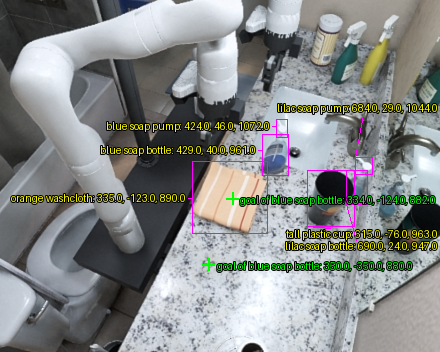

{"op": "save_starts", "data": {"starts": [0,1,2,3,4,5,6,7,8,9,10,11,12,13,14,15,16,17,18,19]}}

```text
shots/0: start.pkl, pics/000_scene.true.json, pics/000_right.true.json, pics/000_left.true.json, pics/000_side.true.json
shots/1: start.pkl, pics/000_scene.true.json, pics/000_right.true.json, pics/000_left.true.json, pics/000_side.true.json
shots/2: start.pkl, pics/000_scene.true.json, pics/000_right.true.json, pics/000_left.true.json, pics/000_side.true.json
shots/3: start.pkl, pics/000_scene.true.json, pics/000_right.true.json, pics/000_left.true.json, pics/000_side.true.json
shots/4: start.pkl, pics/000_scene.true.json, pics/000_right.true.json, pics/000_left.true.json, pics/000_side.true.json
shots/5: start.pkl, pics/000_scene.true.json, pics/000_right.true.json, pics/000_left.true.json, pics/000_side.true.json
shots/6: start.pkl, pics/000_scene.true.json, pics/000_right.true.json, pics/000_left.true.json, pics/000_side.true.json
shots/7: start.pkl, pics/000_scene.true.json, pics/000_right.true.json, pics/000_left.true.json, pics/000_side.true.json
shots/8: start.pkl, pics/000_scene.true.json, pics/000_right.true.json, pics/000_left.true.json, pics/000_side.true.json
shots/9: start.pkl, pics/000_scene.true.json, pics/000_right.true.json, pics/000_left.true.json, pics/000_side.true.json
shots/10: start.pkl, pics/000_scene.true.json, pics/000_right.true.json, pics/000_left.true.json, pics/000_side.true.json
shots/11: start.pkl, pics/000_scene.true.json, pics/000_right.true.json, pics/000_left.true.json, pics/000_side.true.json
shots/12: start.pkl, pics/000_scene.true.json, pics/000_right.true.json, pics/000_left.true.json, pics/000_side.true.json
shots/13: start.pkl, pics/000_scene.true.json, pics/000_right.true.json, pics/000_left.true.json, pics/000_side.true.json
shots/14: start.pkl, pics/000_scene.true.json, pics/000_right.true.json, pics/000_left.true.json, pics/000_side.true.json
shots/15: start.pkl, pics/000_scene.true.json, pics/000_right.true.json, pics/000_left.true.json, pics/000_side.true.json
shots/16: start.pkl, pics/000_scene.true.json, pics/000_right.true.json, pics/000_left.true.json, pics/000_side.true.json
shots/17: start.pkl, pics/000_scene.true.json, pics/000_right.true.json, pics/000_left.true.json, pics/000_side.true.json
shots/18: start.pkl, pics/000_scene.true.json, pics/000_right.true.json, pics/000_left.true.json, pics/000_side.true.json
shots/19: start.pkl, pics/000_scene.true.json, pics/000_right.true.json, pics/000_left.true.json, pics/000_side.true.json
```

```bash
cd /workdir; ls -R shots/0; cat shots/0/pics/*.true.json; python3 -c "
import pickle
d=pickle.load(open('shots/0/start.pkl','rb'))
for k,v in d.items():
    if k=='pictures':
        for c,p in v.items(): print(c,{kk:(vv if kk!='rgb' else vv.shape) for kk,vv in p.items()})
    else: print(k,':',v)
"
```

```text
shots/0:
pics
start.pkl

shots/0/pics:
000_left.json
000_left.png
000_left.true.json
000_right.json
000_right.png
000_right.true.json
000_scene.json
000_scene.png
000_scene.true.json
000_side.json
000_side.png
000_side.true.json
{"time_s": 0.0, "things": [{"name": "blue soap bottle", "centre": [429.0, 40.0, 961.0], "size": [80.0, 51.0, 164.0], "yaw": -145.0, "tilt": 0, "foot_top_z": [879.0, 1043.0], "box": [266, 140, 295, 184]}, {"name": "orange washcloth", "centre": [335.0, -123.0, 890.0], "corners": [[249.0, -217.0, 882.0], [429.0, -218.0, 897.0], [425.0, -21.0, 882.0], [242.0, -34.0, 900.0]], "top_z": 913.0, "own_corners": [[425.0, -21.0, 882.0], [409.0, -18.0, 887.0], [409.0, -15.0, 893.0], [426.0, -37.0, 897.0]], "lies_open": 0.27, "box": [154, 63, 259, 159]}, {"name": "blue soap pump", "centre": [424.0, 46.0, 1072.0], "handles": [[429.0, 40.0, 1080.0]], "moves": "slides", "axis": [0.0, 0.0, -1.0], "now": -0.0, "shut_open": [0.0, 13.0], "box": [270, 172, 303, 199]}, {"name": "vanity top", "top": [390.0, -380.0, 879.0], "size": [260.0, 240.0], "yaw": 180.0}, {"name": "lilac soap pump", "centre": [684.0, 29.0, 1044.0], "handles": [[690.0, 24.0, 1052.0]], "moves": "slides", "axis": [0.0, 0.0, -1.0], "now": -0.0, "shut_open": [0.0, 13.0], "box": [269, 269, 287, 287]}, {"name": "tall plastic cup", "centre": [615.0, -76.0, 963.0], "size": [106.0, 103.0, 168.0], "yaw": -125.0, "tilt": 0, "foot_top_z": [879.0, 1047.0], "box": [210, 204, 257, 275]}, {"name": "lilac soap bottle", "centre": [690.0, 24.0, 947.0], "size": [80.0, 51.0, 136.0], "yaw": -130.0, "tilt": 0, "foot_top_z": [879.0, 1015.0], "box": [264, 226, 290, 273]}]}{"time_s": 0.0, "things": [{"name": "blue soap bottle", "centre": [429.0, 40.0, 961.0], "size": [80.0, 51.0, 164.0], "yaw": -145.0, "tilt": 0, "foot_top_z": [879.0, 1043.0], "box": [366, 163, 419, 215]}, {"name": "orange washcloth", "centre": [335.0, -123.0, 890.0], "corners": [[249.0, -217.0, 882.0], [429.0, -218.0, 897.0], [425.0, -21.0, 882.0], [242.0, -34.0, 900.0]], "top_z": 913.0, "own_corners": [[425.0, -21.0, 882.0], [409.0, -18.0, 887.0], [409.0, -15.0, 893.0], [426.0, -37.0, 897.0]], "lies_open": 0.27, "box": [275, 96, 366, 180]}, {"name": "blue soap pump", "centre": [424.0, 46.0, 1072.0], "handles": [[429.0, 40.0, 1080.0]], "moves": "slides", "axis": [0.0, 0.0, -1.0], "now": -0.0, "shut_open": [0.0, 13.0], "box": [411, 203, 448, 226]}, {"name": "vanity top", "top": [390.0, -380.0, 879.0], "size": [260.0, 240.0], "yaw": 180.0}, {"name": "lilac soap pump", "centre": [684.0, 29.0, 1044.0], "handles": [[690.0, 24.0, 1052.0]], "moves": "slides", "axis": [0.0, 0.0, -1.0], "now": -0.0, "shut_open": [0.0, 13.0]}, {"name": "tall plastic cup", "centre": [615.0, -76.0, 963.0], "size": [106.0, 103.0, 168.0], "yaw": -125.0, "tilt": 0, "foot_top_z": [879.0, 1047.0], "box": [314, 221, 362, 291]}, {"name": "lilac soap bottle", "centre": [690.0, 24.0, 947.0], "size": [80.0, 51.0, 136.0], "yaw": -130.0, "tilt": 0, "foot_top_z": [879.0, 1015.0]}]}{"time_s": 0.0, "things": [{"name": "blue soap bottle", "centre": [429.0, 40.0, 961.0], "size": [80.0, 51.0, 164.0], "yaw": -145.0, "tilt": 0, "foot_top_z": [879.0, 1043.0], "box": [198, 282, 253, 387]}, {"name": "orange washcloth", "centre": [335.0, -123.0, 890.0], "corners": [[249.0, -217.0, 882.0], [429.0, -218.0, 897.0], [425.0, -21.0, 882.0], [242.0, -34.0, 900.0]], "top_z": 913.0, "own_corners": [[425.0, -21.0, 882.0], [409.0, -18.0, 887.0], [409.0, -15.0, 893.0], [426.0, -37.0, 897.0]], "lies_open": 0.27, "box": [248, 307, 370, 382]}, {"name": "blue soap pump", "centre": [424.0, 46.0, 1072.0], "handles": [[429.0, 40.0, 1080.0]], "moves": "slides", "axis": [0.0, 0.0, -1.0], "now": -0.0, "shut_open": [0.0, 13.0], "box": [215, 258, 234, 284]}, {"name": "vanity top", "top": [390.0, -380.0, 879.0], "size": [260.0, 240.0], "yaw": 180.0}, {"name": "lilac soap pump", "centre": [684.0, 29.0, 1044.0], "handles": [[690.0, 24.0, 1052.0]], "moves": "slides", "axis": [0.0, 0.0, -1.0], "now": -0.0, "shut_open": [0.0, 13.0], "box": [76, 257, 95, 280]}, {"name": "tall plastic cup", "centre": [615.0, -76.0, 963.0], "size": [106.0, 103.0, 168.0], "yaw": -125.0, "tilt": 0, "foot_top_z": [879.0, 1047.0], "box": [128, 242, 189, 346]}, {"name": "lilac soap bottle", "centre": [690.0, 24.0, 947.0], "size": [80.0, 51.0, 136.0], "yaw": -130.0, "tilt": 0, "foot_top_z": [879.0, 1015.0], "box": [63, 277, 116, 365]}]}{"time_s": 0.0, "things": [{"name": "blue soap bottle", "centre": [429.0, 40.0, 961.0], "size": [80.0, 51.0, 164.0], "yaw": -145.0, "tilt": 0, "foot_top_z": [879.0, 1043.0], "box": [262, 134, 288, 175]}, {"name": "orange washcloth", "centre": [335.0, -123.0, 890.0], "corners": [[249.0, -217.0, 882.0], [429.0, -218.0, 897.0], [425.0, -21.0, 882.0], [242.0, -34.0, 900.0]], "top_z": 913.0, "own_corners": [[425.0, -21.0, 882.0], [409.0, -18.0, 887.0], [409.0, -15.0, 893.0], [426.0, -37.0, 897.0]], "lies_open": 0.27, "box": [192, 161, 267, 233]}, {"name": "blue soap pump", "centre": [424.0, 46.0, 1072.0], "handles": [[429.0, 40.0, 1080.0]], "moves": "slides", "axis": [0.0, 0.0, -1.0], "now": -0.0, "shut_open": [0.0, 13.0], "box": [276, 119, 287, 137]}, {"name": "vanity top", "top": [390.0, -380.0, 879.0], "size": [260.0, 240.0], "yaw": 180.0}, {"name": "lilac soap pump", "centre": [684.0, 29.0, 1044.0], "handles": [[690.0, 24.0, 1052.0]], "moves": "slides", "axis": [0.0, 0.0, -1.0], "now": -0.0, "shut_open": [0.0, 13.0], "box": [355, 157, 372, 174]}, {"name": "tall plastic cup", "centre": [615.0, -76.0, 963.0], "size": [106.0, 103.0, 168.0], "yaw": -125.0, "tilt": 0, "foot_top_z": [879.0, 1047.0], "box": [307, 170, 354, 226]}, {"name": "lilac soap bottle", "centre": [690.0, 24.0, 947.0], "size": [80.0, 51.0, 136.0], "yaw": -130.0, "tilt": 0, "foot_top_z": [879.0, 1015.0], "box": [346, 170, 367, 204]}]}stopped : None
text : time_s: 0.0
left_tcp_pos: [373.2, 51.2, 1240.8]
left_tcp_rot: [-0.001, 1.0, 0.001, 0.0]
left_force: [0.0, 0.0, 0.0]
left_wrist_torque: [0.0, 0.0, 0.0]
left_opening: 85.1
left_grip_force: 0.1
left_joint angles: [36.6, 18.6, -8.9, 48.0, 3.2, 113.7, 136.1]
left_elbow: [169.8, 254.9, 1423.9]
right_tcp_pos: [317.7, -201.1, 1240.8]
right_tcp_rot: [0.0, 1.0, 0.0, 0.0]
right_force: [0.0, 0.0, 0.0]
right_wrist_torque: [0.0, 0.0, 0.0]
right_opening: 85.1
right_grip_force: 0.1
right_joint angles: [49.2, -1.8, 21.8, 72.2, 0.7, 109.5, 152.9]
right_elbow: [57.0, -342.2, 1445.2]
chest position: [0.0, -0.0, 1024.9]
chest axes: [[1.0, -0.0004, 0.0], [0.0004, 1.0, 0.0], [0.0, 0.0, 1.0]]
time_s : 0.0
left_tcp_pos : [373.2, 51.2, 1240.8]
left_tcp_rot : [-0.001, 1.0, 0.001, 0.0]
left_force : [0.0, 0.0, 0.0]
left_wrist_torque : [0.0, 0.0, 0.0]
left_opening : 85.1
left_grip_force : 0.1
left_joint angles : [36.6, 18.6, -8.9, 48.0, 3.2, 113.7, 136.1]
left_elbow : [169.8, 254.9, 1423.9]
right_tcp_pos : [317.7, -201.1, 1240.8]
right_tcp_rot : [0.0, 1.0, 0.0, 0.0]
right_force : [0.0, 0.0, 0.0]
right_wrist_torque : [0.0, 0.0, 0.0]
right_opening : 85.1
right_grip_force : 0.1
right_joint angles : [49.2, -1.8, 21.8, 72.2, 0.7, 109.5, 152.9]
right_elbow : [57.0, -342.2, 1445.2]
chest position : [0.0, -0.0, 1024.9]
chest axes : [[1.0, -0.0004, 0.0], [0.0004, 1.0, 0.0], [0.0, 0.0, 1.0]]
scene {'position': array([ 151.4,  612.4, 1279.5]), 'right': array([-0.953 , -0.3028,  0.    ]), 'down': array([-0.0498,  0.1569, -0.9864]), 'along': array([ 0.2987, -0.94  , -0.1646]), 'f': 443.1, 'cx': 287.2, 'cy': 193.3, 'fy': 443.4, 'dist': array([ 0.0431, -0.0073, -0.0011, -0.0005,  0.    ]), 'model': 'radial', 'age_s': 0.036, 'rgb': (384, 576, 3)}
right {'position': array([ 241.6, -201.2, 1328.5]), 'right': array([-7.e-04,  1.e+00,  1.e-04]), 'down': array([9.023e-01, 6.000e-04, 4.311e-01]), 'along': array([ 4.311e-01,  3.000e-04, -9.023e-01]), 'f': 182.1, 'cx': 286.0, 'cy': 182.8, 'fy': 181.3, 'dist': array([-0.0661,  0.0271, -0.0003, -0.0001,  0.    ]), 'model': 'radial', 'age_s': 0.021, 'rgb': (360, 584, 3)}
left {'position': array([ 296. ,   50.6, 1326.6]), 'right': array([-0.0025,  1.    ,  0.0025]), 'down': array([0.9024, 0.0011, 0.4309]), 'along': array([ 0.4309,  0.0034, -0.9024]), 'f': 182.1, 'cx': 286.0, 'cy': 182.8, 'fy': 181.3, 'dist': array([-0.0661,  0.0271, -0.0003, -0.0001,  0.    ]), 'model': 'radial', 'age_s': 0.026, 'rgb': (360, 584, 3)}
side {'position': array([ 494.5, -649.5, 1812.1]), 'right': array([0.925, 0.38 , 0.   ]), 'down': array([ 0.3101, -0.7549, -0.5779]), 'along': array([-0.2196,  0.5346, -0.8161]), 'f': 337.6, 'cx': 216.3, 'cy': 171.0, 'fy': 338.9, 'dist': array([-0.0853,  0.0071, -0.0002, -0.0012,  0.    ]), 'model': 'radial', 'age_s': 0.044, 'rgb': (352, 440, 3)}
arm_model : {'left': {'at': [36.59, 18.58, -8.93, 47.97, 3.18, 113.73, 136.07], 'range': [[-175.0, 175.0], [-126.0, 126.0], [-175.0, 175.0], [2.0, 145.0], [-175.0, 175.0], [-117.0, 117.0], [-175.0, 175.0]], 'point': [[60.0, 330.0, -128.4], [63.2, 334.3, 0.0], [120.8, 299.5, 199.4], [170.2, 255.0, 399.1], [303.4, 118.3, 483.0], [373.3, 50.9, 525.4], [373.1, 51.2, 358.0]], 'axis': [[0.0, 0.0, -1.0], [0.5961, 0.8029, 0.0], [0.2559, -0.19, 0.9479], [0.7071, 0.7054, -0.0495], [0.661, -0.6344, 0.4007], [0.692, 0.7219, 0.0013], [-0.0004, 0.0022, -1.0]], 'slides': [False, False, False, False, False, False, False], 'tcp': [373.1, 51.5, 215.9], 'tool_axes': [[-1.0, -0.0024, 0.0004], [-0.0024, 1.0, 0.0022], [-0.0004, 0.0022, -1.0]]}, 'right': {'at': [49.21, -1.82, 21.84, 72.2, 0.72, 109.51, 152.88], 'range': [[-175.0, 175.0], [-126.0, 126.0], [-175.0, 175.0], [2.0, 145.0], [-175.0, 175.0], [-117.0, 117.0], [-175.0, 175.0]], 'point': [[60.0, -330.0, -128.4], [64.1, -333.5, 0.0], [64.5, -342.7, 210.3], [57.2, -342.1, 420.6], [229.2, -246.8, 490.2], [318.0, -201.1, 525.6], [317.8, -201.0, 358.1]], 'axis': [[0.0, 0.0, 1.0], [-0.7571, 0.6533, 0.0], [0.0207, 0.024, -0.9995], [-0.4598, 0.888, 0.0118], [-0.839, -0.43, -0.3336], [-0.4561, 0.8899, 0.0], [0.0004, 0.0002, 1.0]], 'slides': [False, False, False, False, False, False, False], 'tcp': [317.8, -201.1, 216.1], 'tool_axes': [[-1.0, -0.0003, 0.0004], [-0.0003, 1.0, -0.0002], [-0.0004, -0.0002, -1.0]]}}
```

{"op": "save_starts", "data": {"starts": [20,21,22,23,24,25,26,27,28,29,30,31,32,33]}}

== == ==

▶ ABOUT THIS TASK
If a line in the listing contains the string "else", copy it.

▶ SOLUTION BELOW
        for c,p in v.items(): print(c,{kk:(vv if kk!='rgb' else vv.shape) for kk,vv in p.items()})
    else: print(k,':',v)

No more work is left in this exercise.